I can't imagine how sad you are feeling but you never know it might not happen and if it does they may come back at some point. As the others have said lots of grans face this and will have good advice for you..

Luckygirl Mon 21-Dec-15 13:33:13

Sorry that this is making you sad - I can certainly understand that. How very difficult for you.

I would agree that London is not a good place to bring up a family - but there are lovely places nearer than S America! Perhaps you could gently point your DS in the direction of some of the lovely places in Britain!

I know that many GNetters have faced the same problem and will be along with good advice soon; and I send all my good wishes to you.

J52 Mon 21-Dec-15 13:25:16

So sorry for you to feel this way, at this time. Many GNs have faced this and will no doubt be along with good advice.

We were lucky, ours came back, but could go again. Like you it would make me sad again.

flowers

X

Leticia Mon 21-Dec-15 13:19:23

You are bound to feel sad but there is never any guarantee that our children will live around the corner. At least with Skype and FaceTime they are not lost and you can have regular contact.
It is a bit like a bereavement for the life you envisaged - be kind to yourself.
flowers

trueblue22 Mon 21-Dec-15 12:17:12

I'm 63, based in Brighton & my children live in London.

My daughter has just told me she, her DH and GS are moving to Canada near to her in-laws. My single son (28) has just told me he's thinking of moving to South America.
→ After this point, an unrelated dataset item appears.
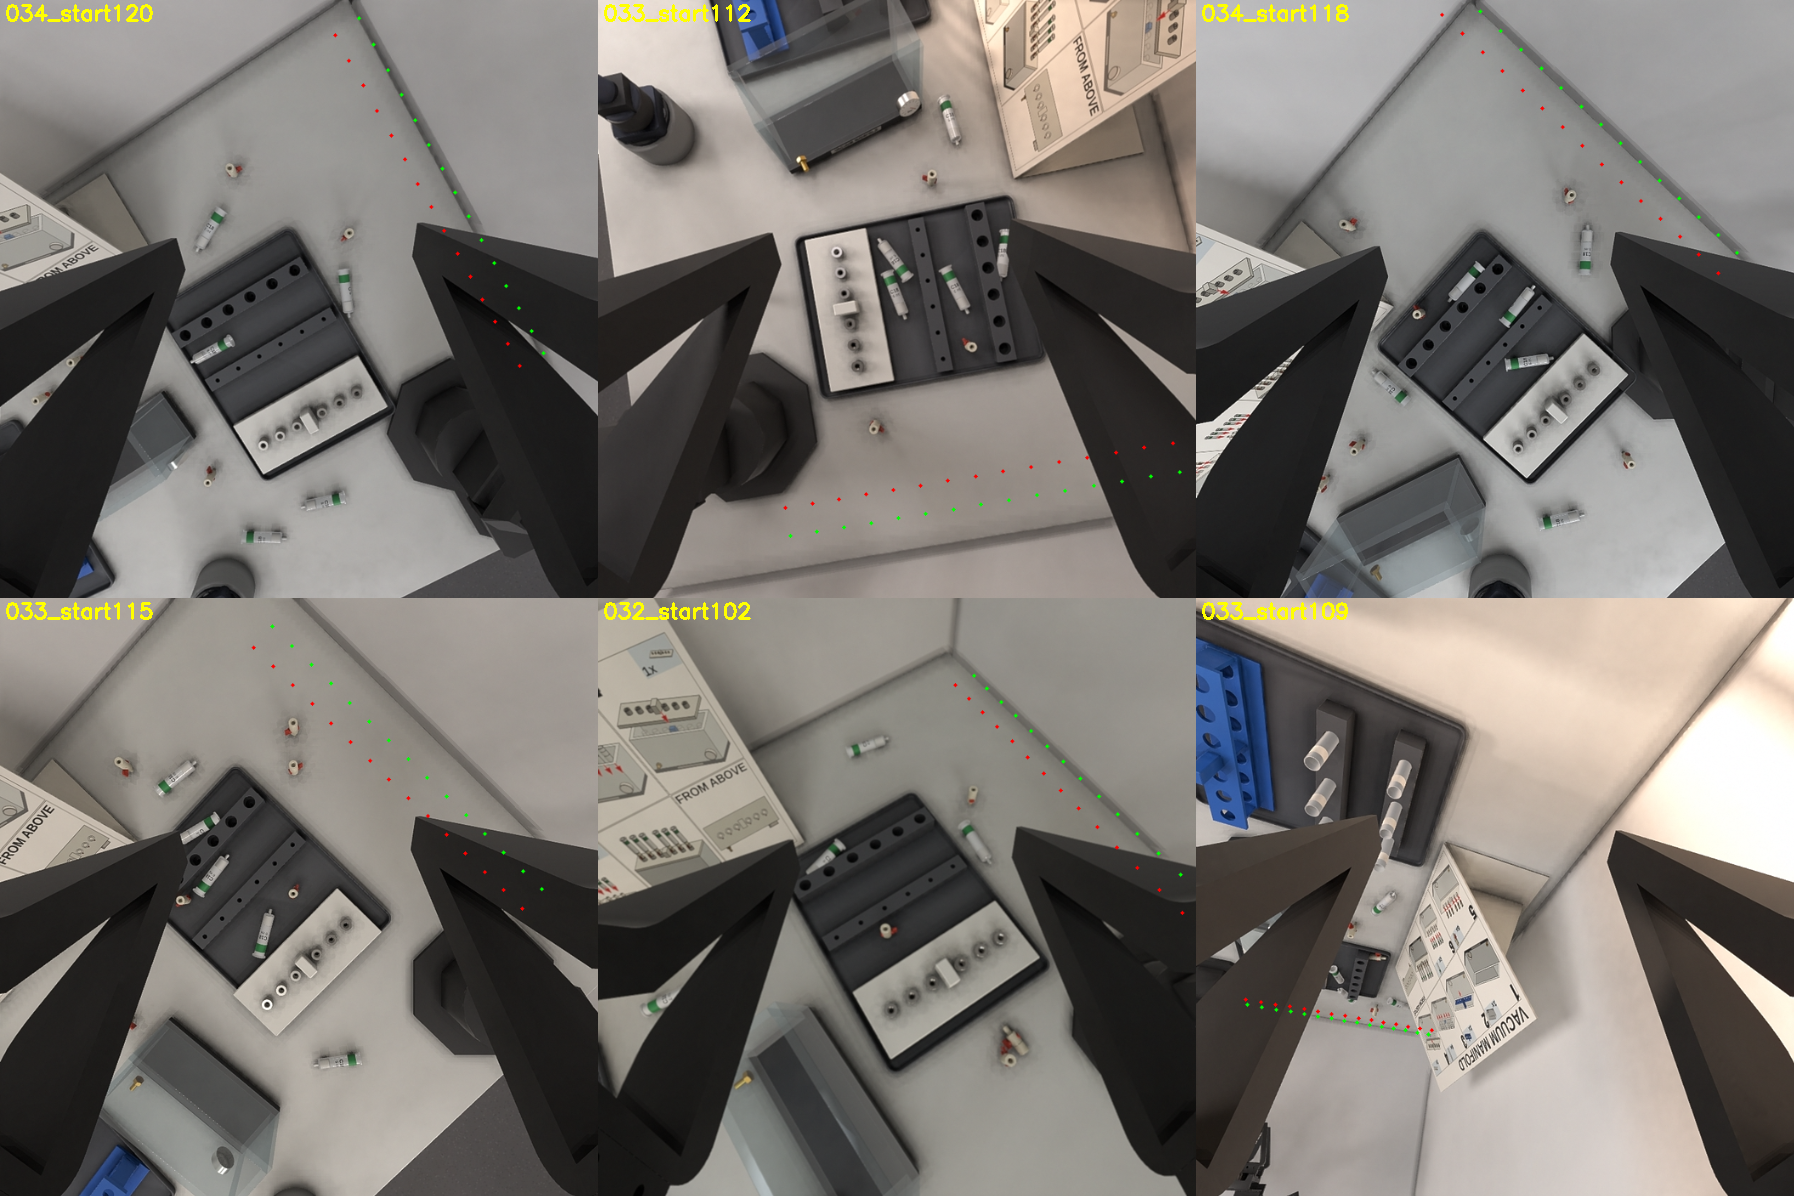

They both think London is overpriced, over populated and not a good place to bring up a family.

I'm happy for them to move on in their lives and find the best lifestyle for them. But I'm devestated for me. I have a DH and a comfortable home, but what's the point unless you've got family near you.

My only sister has mental health issues. She divorced after 34 years and caused me and her family a lot of problems because of her labile mental hcondition. I've tried contacting her, but she doesn't respond and just sends me cards to signify birthdays etc. No one- not even her adult chlldren- know where she lives. Probably somewhere near London.

Most of my friends are bound up with their families & grandchildren,who live near them. I work PT, have hobbles & friends I can rely on, but I just feel so abandoned. It's a time in my life where I want to see my grandchildren & family more. What happens when we're much older and the children are half way across the world?

I very rarely feel sorry for myself, but this situation just makes me feel so sad for what might have been.